Dalam falsafah jawa kandungan virus tersebut adalah tiga di antara lima perusak utama moral yang dikenal dengan istilah mo-limo (ma-lima). Madat artinya pecandu narkoba, madon artinya suka main perempuan, minum yang artinya suka dengan minum-minuman keras. Jika virus ini menyebar, sudah dapat dipastikan moral dari sebuah peradaban hancur berserakan.

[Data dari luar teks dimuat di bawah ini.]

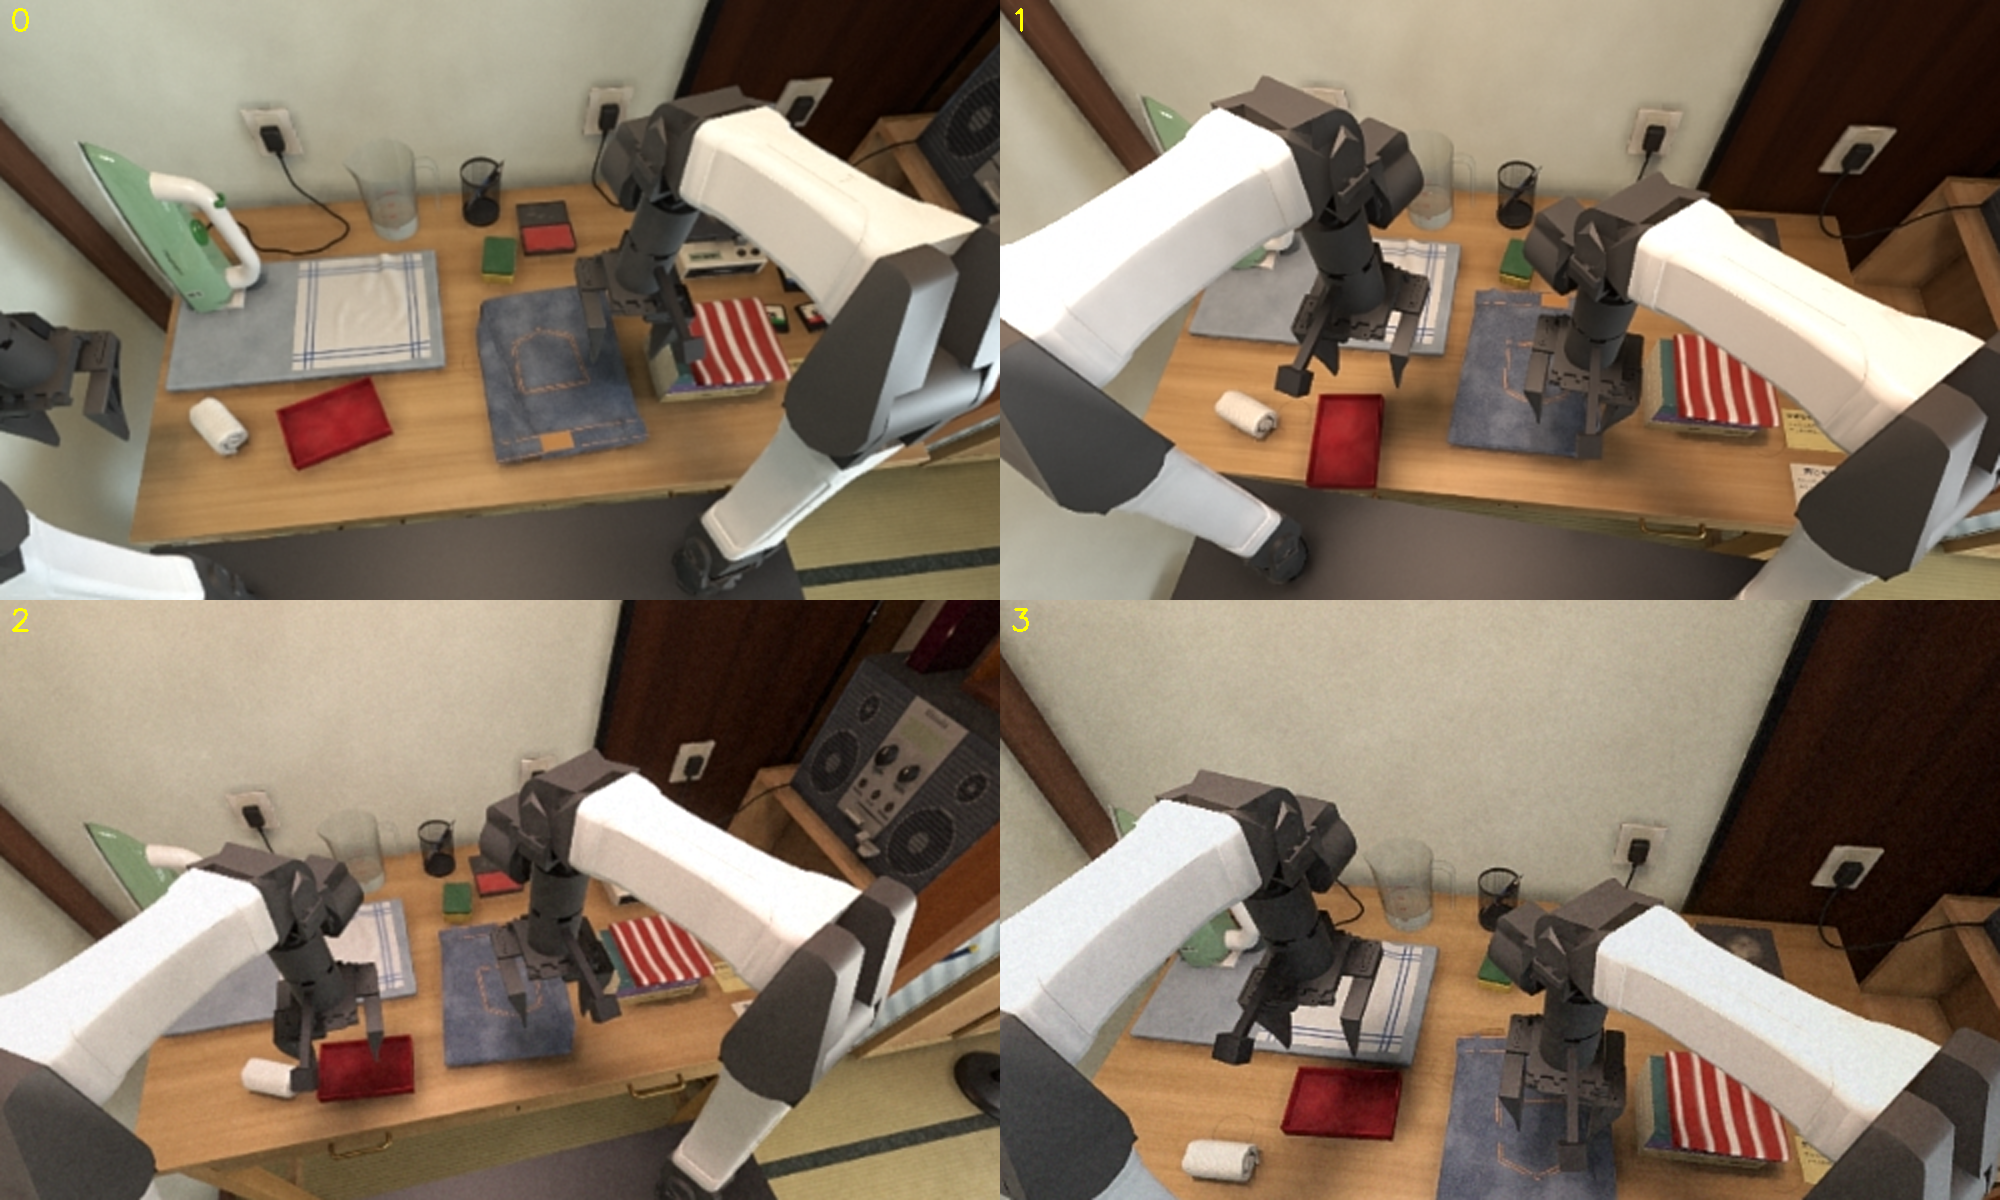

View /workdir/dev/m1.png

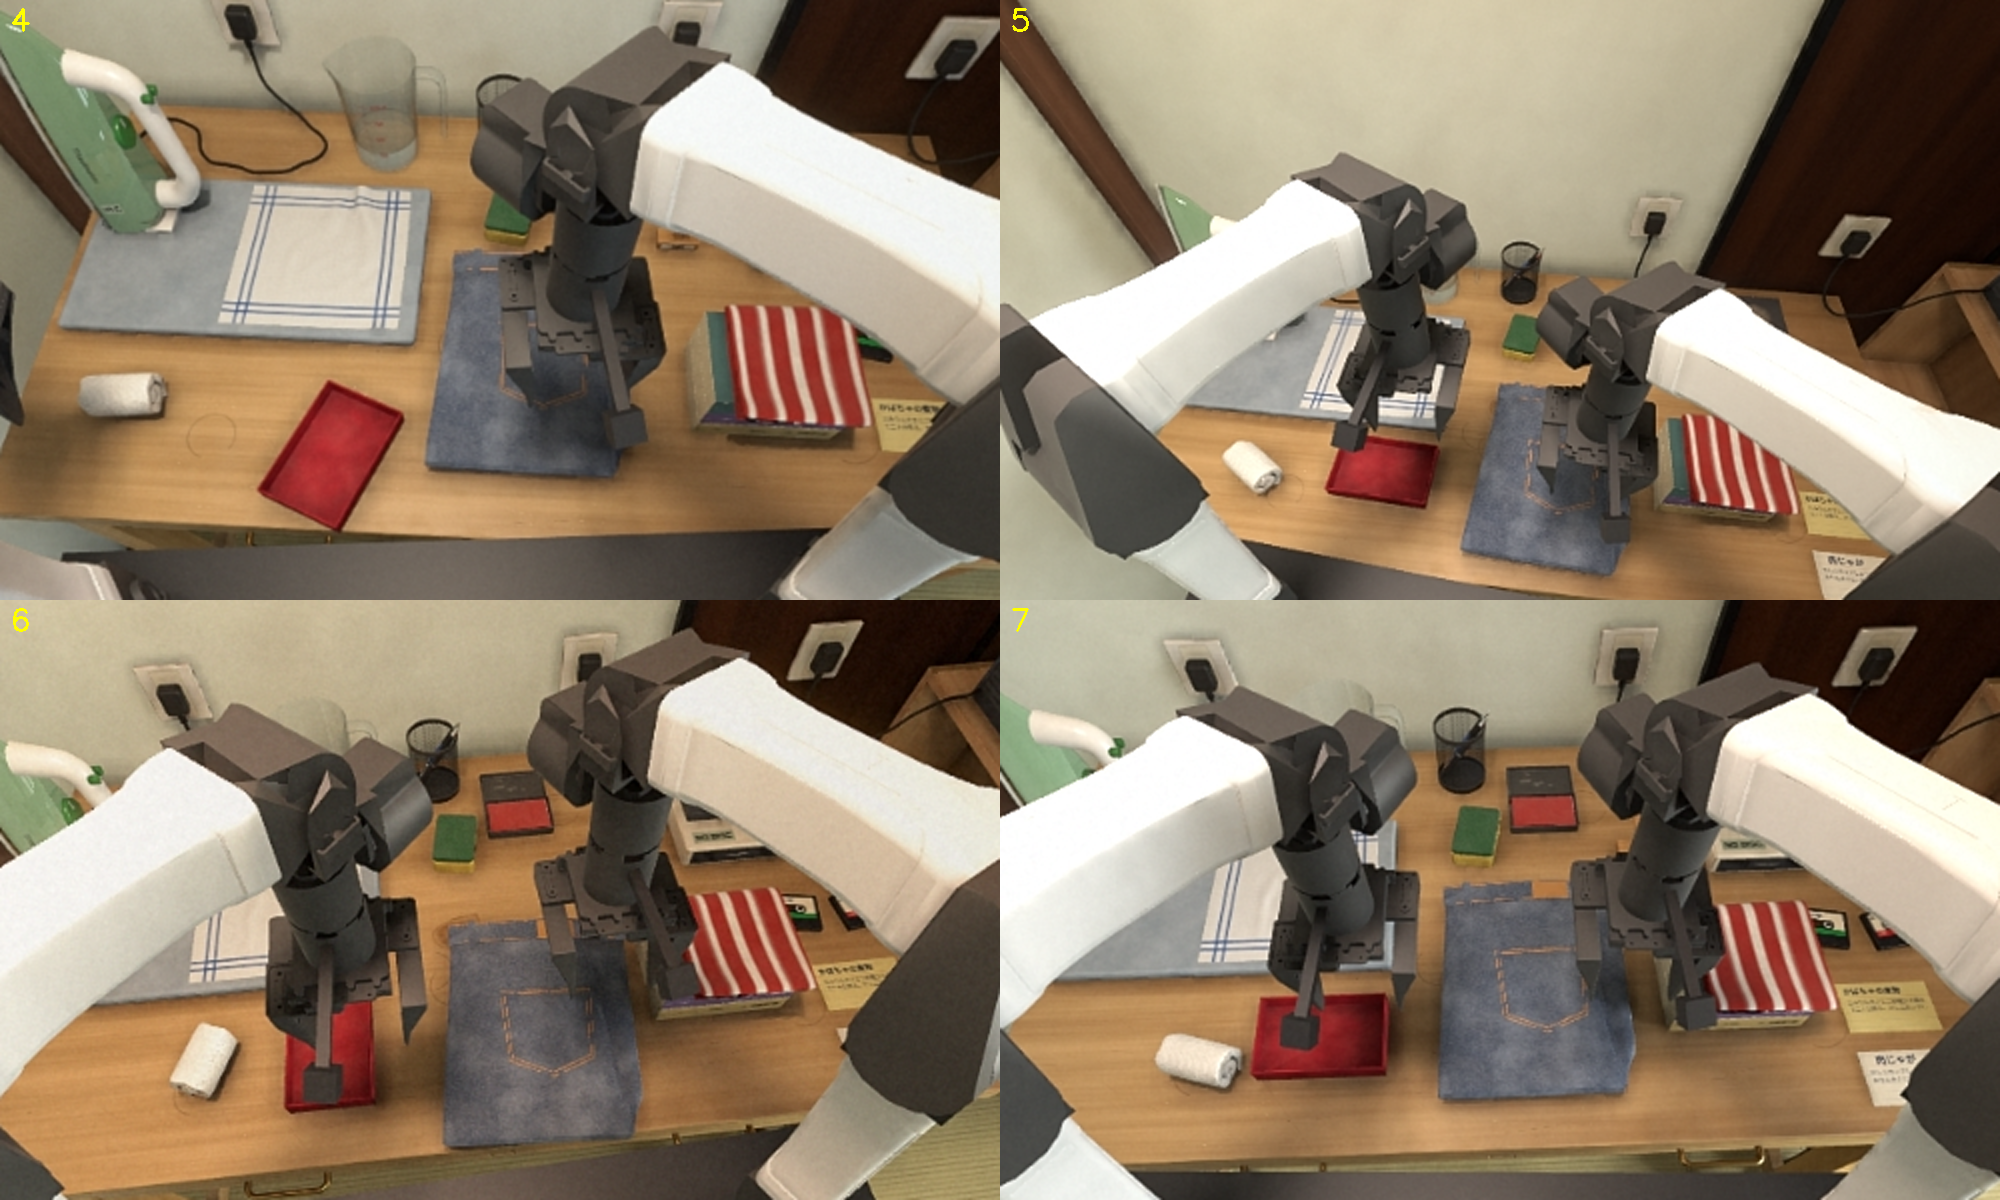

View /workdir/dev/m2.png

Lokalisasi Dolly di Surabaya telah menumbuhkan anak berusia 8 tahun yang sudah ketagihan asusila karena hampir setiap hari melihat adegan seksual, juga melahirkan anak berusia 14 tahun yang dipaksa germo menjadi penjaja cinta dan narkoba karena diancam agar ibunya tidak ditendang dari wisma (tempo.co). Bu Risma sebagai walikota menyadari kebobrokan ini, kini Dolly hanya menjadi kenangan sejarah kelam kota pahlawan.
Rasanya tidak ada yang menghendaki bagian terkecil dari keluarga untuk berzina, sehingga Rasulullah SAW. menyadarkan seorang pemuda yang meminta izin untuk berzina dengan balik bertanya, “Apakah engkau suka ibumu berzina?” dalam kasus ini bisa diilustrasikan dengan pertanyaan, “Apakah kamu rela jika ibumu jadi pelacur?” hati nurani kita pasti menjawab tidak.